A produção in vitro de embriões permite incrementar o potencial genético de um rebanho em menor tempo. Sete animais já nasceram, fruto desta tecnologia
Projeto de pesquisa inovador em transferência de embriões de búfalos produzidos in vitro está sendo trabalhado na Agência Paulista de Tecnologia dos Agronegócios (APTA). Por meio da técnica, é possível reduzir em mais de 50% o tempo que seria necessário para o melhoramento genético do rebanho bubalino. O trabalho é realizado em parceria com o Departamento de Reprodução Animal da Faculdade de Medicina Veterinária e Zootecnia da Universidade de São Paulo (FMVZ /USP), a empresa In Vitro Brasil S.A. e o Sítio Paineiras da Ingaí.
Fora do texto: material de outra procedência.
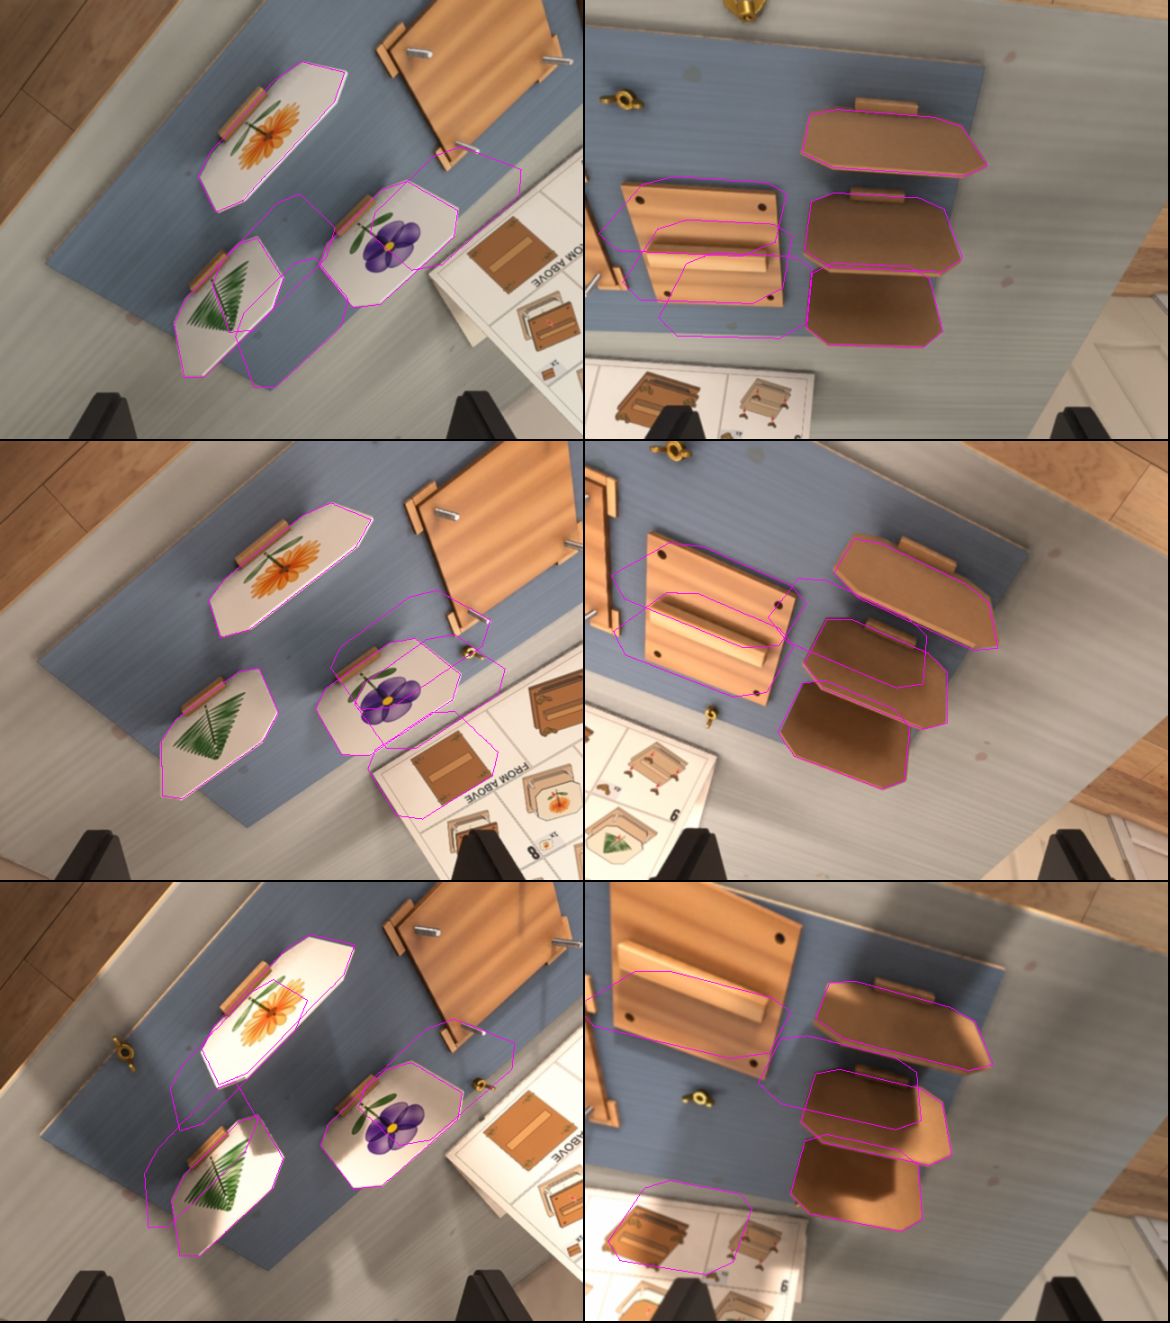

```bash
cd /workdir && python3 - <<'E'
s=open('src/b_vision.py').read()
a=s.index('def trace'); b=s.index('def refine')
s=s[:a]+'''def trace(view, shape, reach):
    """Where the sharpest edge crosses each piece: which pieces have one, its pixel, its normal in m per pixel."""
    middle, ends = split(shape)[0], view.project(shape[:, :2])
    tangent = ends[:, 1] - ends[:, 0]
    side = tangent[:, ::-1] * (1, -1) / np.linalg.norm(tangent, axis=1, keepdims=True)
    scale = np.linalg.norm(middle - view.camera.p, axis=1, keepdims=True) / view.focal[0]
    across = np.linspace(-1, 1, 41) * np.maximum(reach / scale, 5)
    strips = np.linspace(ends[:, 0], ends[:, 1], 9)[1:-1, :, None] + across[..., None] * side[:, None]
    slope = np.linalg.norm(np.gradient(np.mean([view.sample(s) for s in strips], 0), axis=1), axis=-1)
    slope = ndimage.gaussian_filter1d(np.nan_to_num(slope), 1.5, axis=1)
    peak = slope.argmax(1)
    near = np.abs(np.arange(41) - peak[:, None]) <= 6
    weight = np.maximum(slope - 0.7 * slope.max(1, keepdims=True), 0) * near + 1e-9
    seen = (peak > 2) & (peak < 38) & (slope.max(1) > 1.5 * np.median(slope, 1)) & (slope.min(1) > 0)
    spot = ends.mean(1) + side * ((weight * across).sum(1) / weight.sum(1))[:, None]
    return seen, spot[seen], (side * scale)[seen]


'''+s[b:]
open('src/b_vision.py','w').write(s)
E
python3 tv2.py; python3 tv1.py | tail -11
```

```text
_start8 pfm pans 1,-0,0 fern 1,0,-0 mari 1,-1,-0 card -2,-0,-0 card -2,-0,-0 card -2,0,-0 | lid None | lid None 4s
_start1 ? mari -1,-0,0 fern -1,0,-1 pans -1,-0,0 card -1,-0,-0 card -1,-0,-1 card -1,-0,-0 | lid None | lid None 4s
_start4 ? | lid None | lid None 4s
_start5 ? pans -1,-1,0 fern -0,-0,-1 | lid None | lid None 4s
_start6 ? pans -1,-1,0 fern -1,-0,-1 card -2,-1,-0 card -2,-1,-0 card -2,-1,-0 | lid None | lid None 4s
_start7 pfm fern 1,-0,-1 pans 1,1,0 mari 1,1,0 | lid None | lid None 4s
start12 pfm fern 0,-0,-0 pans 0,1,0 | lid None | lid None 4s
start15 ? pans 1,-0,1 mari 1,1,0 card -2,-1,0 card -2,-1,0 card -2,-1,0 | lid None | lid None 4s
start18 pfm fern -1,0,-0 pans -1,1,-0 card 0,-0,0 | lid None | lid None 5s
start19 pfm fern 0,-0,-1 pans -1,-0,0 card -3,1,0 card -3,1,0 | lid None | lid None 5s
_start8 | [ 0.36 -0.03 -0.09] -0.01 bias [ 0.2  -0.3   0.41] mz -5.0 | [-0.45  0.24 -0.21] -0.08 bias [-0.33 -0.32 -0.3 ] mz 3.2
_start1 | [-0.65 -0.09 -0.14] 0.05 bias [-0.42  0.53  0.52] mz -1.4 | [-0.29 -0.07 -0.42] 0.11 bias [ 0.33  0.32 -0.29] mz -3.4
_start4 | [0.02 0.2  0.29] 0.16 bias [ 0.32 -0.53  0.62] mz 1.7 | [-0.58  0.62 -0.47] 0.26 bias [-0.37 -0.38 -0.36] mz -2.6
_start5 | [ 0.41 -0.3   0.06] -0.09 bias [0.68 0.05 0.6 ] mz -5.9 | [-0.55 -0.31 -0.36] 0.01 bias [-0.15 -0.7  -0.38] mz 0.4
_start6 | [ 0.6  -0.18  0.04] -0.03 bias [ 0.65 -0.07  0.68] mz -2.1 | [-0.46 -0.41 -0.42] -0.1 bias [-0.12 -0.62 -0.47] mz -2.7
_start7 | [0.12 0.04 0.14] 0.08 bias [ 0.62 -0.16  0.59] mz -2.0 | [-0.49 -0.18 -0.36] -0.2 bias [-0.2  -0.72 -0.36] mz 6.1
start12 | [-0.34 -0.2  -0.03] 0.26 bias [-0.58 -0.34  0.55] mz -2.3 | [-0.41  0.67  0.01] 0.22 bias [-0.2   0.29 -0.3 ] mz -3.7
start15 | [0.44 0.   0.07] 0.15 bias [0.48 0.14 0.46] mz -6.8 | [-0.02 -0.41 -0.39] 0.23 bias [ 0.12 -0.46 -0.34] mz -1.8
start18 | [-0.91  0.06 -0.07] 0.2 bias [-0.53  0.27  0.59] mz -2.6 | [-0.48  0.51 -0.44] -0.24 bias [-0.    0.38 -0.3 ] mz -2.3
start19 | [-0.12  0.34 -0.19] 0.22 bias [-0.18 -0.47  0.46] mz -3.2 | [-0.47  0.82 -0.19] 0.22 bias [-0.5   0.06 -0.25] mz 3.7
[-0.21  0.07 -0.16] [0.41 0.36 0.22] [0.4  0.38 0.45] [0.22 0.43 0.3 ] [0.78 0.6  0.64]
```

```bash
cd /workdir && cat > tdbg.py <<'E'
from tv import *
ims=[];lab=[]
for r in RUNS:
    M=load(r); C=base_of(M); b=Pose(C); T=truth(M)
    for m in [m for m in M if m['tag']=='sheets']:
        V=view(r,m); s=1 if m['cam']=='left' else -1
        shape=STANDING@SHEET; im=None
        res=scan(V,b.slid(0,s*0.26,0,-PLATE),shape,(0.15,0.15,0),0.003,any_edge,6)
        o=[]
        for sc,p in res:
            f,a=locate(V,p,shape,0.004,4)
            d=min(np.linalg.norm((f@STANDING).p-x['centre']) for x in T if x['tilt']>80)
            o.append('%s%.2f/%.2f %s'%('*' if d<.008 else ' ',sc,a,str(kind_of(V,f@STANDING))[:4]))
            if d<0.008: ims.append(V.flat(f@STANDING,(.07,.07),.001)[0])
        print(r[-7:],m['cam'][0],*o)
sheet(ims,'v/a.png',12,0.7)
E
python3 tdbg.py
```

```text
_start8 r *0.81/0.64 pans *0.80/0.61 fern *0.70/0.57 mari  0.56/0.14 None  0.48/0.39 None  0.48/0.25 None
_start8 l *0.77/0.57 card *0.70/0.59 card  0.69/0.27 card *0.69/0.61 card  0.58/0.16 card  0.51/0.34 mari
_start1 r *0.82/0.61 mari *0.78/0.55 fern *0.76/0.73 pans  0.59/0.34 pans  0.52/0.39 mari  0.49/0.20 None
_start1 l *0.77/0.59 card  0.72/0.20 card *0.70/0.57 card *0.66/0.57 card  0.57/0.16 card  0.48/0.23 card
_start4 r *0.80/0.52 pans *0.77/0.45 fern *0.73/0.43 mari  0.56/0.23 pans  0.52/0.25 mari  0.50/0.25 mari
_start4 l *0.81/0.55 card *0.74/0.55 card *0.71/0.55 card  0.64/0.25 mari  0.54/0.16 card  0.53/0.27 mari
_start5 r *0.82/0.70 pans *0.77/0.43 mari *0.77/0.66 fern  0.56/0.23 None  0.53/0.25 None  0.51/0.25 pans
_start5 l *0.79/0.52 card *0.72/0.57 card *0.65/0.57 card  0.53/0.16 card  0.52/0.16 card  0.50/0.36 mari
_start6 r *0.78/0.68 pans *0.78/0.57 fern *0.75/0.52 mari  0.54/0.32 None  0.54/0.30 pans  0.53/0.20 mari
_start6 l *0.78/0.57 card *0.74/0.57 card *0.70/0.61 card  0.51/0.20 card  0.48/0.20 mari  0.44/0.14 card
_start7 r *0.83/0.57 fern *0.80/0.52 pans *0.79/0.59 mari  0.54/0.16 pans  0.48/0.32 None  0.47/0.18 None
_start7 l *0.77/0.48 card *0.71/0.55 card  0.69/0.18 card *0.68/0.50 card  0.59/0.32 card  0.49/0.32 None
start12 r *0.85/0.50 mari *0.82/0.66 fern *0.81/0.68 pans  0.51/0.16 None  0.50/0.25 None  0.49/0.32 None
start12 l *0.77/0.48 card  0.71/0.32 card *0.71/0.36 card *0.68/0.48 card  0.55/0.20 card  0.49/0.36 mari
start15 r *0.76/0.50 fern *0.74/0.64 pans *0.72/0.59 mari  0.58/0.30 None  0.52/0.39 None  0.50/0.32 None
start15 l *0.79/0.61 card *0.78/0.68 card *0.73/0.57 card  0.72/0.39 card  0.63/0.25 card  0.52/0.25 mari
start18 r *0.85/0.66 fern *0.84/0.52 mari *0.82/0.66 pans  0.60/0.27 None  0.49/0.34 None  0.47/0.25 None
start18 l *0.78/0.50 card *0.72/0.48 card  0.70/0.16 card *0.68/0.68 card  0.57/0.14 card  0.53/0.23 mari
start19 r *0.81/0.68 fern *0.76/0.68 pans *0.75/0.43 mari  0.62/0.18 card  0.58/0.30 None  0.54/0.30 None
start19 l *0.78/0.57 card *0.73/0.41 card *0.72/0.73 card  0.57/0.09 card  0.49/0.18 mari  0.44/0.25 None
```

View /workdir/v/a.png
A tecnologia já existe e é amplamente utilizada em bovinos, mas em búfalos são poucos os trabalhos realizados visando, além da pesquisa, à exploração econômica. No ano de 2013, foram geradas sete gestações pela técnica de produção in vitro de embriões, o que resultou no nascimento de quatro bezerras e três bezerros em 2014, e estão previstos mais dez nascimentos para o segundo semestre deste ano. A Unidade de Pesquisa e Desenvolvimento (UPD) da APTA, em Registro, é uma das poucas unidades de pesquisas do Brasil a realizar trabalhos exclusivamente com búfalos, com pesquisas iniciadas há 28 anos.
Técnica
O objetivo da técnica é produzir embriões a partir de oócitos coletados diretamente dos ovários de doadoras com alta produção leiteira, fertilizá-los em laboratório com sêmen de reprodutores provados, produzindo assim, embriões de elevado potencial genético. Esses embriões são implantados em fêmeas de baixa produção, a fim de melhorar a produtividade do plantel. Nos quatro primeiros trabalhos realizados na Unidade da APTA, um terço das búfalas receptoras tiveram gestação positiva após a transferência de embriões, eficiência similar à observada em bovinos.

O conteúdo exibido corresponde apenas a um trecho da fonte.